3. ТВОРЧЕСКИЙ ДАР               


     Май насилу отыскал Кира – в парке, возле студенческого общежития. Весь день с ним пытались поговорить и Айк, и Лео с Даном – но тот неизменно уклонялся от разговоров и уходил. Поначалу Кир и с Маем ничего не хотел обсуждать.
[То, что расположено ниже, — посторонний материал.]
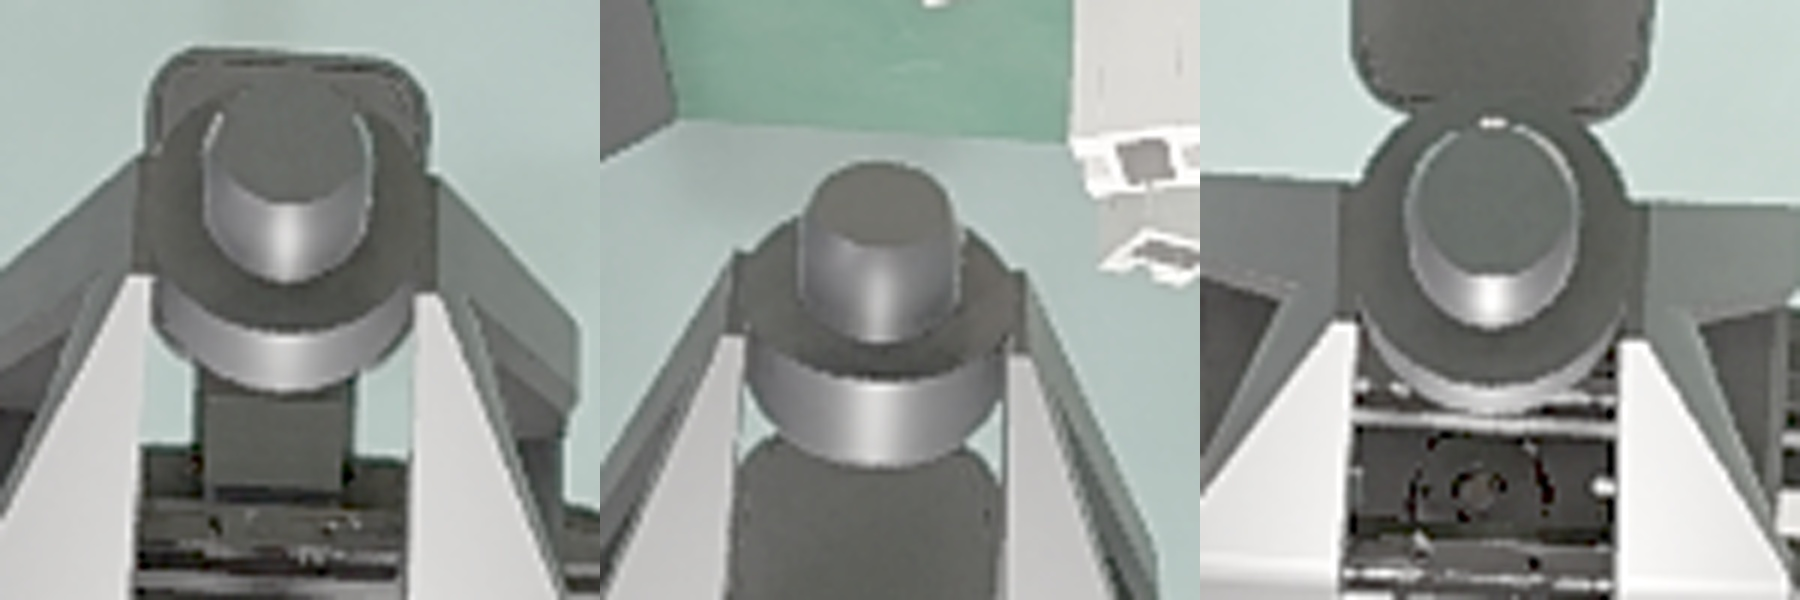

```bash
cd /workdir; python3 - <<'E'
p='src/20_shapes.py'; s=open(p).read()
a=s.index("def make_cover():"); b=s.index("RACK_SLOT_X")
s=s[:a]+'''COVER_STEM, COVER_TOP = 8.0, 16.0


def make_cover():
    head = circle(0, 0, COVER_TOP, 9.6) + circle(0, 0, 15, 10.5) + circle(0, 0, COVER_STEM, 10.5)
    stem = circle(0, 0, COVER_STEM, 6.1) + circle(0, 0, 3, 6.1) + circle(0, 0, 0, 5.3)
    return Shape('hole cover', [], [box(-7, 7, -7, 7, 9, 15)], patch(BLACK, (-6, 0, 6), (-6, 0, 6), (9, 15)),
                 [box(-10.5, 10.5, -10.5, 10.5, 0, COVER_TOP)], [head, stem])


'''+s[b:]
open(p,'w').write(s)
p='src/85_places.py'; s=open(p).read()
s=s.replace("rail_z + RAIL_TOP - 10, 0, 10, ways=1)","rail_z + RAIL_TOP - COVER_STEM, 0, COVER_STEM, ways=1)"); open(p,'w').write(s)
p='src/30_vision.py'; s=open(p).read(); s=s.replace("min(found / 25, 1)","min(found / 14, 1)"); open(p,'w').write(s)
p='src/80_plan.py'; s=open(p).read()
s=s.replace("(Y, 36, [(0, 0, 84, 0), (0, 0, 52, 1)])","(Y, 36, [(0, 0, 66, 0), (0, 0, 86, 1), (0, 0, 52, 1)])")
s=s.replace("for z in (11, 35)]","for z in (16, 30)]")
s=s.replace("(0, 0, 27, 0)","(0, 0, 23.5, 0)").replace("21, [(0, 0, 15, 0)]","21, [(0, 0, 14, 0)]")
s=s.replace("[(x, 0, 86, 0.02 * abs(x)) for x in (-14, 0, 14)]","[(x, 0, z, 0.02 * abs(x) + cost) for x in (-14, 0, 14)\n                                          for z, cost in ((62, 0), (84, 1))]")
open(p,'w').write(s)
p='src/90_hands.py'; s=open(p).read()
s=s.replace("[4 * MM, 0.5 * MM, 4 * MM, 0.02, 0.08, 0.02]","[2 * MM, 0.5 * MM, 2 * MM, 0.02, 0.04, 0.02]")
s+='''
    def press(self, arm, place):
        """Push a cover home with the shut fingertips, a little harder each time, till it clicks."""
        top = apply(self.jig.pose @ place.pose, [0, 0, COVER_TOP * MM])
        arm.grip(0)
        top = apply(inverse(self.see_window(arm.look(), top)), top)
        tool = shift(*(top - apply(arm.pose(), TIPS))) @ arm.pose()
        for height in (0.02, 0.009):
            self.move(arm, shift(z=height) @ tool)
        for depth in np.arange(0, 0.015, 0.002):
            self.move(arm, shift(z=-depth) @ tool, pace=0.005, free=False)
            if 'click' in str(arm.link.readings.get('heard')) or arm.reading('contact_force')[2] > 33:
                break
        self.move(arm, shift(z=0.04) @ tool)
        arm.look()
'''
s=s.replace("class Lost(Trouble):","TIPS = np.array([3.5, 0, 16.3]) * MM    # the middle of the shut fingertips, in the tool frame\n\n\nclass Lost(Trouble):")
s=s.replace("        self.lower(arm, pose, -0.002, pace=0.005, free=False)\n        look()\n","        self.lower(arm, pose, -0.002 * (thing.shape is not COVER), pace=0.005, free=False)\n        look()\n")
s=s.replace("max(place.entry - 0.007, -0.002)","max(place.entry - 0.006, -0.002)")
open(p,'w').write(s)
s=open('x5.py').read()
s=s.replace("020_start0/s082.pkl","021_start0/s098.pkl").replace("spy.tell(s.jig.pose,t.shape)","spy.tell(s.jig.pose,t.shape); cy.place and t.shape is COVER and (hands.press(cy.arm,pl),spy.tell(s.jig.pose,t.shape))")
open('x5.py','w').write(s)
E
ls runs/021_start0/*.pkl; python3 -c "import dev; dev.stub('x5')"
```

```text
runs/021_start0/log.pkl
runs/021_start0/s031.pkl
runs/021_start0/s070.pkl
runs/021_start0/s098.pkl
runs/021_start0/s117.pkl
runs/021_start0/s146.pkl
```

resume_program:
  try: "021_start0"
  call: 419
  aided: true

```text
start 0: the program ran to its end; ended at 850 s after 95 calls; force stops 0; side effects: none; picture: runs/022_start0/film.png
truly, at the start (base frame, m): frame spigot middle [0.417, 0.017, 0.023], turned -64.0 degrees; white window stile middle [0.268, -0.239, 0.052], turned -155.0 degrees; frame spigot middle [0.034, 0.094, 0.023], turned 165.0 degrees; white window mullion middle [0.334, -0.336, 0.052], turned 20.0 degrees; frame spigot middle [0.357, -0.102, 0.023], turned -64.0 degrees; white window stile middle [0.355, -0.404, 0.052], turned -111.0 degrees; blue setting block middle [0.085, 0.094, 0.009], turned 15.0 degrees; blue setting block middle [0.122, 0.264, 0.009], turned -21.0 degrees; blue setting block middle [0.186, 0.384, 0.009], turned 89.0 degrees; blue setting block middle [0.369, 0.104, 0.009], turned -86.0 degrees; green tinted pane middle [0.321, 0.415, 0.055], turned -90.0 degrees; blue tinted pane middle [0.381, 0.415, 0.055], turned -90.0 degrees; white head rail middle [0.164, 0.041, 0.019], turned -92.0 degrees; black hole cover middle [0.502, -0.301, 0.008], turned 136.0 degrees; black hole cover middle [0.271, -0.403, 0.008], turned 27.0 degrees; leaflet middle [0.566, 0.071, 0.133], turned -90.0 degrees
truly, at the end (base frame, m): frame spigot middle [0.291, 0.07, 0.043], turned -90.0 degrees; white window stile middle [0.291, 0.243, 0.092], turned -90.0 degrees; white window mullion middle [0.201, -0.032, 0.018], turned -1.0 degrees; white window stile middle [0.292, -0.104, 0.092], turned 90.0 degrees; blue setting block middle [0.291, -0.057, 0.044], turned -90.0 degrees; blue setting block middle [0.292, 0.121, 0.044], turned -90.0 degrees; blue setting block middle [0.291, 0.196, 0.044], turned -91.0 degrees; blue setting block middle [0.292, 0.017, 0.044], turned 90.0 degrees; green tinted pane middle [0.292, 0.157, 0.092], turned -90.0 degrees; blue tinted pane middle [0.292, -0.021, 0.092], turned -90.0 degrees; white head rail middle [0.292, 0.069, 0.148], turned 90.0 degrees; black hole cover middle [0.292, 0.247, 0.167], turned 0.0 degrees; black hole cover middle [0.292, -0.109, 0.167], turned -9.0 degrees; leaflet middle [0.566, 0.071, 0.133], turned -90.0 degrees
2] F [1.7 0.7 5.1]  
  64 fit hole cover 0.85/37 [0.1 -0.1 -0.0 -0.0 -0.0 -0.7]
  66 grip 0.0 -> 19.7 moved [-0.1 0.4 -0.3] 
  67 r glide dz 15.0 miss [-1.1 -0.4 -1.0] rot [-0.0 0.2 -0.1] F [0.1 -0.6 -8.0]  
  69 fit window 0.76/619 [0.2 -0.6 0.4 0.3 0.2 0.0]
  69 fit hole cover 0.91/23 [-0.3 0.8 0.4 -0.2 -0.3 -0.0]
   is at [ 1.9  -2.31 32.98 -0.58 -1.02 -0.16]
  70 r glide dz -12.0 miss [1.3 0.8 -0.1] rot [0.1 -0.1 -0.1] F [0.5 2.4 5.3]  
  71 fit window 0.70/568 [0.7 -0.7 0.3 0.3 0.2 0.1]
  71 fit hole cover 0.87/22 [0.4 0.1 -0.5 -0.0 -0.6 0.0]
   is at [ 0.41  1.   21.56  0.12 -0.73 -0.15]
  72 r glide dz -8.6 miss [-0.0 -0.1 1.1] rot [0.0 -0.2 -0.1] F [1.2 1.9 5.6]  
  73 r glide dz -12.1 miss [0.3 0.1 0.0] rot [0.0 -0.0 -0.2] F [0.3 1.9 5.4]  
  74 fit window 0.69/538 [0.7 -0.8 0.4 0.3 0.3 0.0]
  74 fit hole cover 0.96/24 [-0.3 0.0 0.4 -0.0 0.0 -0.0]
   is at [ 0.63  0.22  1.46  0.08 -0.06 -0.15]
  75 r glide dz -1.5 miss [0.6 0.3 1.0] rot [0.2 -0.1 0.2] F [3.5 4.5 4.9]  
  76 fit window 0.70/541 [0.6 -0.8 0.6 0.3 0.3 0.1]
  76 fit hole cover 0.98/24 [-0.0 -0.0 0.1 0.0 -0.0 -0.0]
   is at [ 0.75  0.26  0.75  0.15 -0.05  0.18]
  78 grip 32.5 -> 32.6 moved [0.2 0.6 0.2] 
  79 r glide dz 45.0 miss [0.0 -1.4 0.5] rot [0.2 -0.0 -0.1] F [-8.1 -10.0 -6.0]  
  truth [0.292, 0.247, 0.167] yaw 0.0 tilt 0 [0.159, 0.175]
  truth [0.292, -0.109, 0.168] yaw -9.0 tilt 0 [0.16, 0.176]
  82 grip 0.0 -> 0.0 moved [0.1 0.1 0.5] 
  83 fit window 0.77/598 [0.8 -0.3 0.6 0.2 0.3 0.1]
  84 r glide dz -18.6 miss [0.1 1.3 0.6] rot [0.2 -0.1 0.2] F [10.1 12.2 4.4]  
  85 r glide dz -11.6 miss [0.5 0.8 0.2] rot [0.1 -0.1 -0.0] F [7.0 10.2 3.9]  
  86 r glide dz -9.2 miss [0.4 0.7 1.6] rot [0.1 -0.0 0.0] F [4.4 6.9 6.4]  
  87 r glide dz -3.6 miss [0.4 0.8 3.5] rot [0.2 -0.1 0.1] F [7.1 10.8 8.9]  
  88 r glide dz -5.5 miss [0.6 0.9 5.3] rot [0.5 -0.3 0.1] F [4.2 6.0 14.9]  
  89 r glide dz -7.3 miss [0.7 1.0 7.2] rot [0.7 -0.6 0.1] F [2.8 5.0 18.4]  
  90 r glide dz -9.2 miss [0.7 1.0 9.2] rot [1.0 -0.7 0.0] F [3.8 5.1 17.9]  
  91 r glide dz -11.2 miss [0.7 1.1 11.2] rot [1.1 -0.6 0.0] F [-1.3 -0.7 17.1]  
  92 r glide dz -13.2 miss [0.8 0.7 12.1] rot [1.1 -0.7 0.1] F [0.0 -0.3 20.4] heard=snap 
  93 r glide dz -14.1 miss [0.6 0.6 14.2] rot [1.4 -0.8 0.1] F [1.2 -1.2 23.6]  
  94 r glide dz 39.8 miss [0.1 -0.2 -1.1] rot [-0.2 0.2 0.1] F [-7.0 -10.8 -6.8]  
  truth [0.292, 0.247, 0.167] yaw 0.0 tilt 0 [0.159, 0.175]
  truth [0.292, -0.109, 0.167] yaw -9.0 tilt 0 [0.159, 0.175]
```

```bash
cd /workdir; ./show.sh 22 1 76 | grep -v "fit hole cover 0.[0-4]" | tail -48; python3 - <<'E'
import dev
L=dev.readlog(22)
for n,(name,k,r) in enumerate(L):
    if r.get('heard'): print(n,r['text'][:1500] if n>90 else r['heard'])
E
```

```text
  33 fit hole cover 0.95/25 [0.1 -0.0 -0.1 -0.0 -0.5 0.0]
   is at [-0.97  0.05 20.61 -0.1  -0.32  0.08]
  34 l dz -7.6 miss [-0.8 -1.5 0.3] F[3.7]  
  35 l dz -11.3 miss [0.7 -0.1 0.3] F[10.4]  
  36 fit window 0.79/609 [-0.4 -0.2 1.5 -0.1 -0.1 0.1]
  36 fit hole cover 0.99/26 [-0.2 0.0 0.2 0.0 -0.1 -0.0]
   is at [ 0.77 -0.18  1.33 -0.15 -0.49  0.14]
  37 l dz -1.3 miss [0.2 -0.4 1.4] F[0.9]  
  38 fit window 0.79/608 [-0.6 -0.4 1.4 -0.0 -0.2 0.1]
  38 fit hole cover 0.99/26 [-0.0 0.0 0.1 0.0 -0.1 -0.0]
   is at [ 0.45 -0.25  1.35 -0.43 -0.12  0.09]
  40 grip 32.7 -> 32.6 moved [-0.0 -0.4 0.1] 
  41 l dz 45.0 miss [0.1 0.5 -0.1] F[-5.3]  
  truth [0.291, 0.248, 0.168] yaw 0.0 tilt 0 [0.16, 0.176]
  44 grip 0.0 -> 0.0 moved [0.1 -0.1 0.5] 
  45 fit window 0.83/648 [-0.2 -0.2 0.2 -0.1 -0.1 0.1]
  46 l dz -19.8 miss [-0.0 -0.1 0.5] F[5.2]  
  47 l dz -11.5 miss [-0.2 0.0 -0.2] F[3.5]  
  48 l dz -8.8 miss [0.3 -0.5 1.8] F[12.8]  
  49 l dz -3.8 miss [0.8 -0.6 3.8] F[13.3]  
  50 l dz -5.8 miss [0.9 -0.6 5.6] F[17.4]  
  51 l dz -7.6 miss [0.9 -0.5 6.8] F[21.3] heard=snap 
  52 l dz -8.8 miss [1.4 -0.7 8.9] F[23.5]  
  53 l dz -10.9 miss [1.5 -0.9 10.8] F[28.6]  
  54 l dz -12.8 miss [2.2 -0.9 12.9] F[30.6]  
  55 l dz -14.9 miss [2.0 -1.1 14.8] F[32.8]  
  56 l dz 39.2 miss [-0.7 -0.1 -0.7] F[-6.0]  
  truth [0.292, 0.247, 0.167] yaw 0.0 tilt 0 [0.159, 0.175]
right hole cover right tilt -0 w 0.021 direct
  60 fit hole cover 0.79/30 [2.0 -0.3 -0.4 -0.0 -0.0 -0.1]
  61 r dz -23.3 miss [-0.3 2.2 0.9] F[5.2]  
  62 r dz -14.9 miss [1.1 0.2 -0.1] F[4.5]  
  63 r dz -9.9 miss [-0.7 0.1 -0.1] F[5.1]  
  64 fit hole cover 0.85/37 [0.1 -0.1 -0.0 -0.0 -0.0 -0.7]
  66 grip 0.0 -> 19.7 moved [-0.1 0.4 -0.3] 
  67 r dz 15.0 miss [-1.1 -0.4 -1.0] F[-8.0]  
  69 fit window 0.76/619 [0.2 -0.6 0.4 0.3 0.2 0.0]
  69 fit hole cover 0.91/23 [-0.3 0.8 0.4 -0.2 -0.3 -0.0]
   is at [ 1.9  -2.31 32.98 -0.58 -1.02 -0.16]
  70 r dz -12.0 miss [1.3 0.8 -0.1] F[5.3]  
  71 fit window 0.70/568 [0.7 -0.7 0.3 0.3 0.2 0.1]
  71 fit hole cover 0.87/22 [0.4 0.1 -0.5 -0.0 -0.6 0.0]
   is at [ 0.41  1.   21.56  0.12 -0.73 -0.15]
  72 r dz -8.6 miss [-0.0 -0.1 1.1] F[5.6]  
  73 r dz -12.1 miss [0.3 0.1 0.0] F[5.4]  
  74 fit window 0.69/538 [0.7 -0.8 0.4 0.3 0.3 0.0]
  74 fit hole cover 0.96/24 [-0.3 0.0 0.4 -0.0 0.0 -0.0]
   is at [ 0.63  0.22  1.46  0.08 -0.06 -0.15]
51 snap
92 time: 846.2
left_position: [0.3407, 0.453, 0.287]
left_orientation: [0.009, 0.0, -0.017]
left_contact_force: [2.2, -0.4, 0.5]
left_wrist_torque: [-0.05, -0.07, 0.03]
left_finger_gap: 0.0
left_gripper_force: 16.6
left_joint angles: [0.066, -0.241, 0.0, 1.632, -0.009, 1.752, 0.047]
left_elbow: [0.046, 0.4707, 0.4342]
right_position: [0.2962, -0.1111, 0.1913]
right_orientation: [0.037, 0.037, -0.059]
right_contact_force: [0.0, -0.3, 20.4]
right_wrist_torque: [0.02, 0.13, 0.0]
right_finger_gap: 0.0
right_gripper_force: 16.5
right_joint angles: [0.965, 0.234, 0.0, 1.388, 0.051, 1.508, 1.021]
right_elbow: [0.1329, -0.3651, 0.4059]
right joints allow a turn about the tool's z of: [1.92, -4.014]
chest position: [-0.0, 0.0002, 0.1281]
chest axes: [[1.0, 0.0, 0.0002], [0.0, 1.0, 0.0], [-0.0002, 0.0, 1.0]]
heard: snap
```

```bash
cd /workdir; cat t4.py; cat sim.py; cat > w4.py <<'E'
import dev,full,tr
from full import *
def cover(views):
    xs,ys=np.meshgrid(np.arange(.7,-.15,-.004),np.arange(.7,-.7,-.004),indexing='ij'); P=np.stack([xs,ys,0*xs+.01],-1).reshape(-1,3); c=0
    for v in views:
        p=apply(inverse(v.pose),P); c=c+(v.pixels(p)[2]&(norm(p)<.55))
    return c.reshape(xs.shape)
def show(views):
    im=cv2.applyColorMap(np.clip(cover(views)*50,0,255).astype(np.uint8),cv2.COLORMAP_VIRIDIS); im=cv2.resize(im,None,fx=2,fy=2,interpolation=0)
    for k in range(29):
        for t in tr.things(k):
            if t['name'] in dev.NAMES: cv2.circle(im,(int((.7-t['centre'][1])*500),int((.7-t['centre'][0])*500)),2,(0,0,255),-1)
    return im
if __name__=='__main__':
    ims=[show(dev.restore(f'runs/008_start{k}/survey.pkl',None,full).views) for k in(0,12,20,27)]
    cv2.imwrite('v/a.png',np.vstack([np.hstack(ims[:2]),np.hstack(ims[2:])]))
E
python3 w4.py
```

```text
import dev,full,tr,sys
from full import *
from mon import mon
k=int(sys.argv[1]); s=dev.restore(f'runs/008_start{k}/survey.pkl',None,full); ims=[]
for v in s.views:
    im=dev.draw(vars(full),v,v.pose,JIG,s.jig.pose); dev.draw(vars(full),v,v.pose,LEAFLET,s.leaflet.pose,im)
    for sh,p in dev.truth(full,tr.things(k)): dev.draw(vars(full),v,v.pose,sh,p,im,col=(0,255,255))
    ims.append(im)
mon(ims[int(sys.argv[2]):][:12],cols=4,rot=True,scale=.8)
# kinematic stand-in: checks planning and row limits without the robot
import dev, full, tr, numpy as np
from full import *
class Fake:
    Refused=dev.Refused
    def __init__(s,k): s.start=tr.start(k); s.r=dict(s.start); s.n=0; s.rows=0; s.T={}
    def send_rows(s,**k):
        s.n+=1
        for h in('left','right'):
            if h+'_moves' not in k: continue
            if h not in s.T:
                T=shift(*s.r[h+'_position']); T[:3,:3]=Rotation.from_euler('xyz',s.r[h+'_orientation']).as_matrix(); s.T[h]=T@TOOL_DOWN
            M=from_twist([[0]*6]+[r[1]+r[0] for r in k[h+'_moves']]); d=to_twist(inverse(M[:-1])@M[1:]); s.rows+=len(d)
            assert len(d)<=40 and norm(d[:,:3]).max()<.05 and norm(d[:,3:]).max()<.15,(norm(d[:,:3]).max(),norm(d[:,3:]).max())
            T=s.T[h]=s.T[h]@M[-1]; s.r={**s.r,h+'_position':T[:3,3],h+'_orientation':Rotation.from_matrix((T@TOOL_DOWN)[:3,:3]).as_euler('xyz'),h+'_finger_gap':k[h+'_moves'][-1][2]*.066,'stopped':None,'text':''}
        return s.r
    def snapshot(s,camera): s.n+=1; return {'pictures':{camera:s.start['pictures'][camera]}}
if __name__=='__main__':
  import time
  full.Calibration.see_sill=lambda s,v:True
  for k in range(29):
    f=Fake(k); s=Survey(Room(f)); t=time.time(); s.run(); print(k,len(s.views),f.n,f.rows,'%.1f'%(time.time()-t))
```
Мол – отстань, я уже всё решил; но тот не унимался и спросил прямо:
     - Ты из-за меня уходишь? Из-за того, что я написал экспромт по твоей репродукции?
     - При чём тут твой экспромт? – угрюмо возразил Кир.
     - Ну, а из-за чего тогда? – допытывался его сокурсник, - ты же подал своё заявление об отчислении сразу после этого! Я не хотел писать стихотворение, но то была идея Эол Сана, ты же помнишь!
     - Да не в твоём стихотворении дело… - поморщился Кир досадливо, - И оставьте вы меня все в покое!
     - Как это «в покое» и как это – не во мне дело? – возмутился Май, - Ты отучился в Академии четыре года, а потом все будут говорить, что ты ушёл из-за меня!
     - Ах, вон что тебя больше всего заботит, - недобро усмехнулся Кир.
     - Не только это! – вспыхнул Май, - И ты никогда не говорил, что собираешься уйти из Академии!
     - Не говорил, а теперь хочу. Я что – не имею права изменить свои планы? Или обязан в каждом решении перед кем-то отчитываться?
     Столько холодной решительности было в его голосе, что Май даже растерялся. Он привык ко всегдашнему молчаливому равнодушию Кира, к тому, что тот постоянно находится как бы в тени яркого, языкастого Айка. Ни на словах, ни своим поведением Кир никогда не претендовал на лидерство – но кто бы мог подумать, что и у него могут быть какие-то амбиции?
     Кир молча повернулся и ушёл  в общежитие, оставив Мая одного.
     А в кабинете Директора Лун Тала в это время проходил Учебный Совет, собранный для обсуждения заявления Кира. Здесь были Рам Гор, Учитель кристаллографии, Шао Чхо, Мастер медитации, Бао Шун, Учитель биологии, и Эол Сан.
     - Итак, что вы все думаете по поводу желания Кира покинуть Академию? – задал им вопрос Лун Тал.
     - Что касается меня, то я совсем не удивлён этим решением, - заявил Рам Гор, «Скульптор снежинок»,  - когда в учебном процессе от студентов требовались такие качества, как внимание, настойчивость, упорство и отличная память – тут Кир мог дать  фору кому угодно. Он, конечно, старательный юноша и настойчивый, но что касается его творческого мышления… - он развёл руками.
     - Вы что, хотите сказать, что Кир не способен творчески мыслить? – нахмурился Директор Академии.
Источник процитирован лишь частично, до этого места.